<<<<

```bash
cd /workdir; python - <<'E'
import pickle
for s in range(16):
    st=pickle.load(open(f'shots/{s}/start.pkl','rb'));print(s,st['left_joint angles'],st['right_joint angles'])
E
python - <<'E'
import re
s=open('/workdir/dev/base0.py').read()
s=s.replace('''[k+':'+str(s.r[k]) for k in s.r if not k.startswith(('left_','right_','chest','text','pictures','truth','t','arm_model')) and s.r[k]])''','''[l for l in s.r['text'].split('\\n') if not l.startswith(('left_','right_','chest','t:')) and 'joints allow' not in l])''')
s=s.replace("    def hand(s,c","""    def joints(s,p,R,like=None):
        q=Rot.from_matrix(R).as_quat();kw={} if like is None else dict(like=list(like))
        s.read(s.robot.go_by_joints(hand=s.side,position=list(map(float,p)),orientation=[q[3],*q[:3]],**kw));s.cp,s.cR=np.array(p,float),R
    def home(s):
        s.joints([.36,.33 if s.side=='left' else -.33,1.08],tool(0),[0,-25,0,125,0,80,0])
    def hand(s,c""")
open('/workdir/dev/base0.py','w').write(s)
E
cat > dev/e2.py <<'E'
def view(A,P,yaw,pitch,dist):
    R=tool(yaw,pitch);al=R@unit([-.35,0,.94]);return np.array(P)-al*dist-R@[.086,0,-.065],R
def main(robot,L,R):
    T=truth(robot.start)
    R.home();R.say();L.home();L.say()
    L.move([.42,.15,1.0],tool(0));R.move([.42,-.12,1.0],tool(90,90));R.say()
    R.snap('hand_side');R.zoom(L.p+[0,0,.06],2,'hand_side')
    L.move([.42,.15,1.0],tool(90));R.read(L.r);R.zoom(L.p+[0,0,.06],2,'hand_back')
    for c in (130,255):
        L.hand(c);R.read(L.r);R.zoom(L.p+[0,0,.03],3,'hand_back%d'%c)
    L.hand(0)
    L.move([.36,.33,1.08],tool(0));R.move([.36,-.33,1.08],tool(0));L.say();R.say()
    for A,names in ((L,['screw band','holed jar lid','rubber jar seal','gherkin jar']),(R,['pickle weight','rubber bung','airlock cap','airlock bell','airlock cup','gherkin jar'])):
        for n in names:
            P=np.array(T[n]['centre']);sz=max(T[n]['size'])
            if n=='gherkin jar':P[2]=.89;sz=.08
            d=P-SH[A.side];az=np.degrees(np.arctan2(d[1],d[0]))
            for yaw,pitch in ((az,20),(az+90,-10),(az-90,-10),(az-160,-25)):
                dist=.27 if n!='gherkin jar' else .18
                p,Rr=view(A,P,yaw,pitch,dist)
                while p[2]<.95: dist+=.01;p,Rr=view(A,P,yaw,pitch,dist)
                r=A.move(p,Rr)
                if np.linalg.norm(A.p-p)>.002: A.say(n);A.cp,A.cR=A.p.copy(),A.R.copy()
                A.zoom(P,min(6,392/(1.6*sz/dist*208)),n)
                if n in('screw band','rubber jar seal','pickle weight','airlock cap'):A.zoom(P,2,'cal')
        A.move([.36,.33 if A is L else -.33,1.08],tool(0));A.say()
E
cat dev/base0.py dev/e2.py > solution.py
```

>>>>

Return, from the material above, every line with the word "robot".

        s.read(s.robot.go_by_joints(hand=s.side,position=list(map(float,p)),orientation=[q[3],*q[:3]],**kw));s.cp,s.cR=np.array(p,float),R
def main(robot,L,R):
    T=truth(robot.start)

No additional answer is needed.